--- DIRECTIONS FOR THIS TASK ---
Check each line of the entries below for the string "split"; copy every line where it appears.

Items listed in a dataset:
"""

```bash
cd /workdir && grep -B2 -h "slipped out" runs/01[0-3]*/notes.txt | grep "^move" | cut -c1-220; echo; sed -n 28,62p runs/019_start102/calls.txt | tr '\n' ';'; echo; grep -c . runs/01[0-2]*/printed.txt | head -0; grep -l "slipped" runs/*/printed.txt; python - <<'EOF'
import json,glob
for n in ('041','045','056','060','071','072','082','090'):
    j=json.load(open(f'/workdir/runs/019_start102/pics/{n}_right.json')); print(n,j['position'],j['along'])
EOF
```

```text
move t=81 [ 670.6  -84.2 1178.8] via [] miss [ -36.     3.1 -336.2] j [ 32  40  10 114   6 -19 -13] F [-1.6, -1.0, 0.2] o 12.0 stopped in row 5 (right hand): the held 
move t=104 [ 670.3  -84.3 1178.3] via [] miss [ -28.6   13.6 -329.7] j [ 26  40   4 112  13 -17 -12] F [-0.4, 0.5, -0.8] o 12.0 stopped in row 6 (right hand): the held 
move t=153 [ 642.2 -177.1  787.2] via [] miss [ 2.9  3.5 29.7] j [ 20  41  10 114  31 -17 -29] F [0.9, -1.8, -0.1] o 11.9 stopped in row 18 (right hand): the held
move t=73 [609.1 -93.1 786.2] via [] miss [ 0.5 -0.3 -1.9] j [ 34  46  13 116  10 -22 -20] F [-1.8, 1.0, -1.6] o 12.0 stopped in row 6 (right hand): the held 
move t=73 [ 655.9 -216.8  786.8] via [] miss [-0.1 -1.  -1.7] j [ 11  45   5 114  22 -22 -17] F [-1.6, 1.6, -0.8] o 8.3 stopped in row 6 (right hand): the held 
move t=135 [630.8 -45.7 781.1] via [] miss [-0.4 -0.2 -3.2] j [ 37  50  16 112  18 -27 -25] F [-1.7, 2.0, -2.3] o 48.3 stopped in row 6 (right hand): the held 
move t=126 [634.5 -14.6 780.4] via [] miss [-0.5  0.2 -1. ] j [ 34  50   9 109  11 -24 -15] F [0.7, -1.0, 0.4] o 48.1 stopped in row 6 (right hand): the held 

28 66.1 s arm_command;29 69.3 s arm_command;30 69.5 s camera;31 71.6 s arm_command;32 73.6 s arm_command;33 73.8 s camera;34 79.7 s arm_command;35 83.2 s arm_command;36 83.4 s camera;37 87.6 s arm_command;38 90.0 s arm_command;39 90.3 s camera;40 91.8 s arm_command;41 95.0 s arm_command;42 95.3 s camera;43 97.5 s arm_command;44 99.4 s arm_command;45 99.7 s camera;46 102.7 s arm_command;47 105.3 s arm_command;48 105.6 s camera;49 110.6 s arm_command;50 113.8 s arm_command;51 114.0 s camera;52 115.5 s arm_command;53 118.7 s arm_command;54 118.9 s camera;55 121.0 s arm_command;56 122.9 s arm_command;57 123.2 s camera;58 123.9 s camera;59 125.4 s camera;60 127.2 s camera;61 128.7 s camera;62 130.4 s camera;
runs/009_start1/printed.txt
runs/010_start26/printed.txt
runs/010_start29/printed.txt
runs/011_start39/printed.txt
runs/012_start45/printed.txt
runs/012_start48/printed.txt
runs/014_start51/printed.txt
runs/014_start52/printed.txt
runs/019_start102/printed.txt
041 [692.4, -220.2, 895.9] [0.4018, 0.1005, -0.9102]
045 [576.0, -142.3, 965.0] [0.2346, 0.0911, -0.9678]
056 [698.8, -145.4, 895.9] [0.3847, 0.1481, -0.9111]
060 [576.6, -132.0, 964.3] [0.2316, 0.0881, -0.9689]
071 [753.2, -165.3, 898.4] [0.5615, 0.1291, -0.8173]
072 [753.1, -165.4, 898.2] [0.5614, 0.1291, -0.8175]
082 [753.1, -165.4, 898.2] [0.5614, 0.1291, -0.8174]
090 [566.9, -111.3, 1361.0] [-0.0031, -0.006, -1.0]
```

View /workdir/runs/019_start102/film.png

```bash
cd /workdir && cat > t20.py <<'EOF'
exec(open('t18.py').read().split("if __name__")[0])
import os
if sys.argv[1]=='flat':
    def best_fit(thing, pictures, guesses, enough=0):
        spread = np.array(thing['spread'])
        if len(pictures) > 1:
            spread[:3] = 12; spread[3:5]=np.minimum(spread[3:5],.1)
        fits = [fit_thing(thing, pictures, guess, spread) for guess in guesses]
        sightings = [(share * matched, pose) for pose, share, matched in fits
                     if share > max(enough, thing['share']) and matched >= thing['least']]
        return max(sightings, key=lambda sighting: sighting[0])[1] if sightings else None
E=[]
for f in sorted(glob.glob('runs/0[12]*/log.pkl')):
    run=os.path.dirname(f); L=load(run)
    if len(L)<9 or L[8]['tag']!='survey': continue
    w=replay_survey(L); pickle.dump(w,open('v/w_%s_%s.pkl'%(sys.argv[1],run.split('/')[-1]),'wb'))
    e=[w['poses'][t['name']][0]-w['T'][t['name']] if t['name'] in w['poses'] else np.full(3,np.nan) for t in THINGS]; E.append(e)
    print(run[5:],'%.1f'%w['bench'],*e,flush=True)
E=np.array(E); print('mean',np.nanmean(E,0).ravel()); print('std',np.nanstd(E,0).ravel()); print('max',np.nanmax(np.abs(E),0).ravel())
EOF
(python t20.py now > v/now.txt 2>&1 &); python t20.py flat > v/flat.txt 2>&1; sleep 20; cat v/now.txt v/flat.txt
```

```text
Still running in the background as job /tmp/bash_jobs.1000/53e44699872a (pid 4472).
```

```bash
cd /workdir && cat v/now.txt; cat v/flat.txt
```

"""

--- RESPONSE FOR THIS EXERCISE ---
exec(open('t18.py').read().split("if __name__")[0])
    w=replay_survey(L); pickle.dump(w,open('v/w_%s_%s.pkl'%(sys.argv[1],run.split('/')[-1]),'wb'))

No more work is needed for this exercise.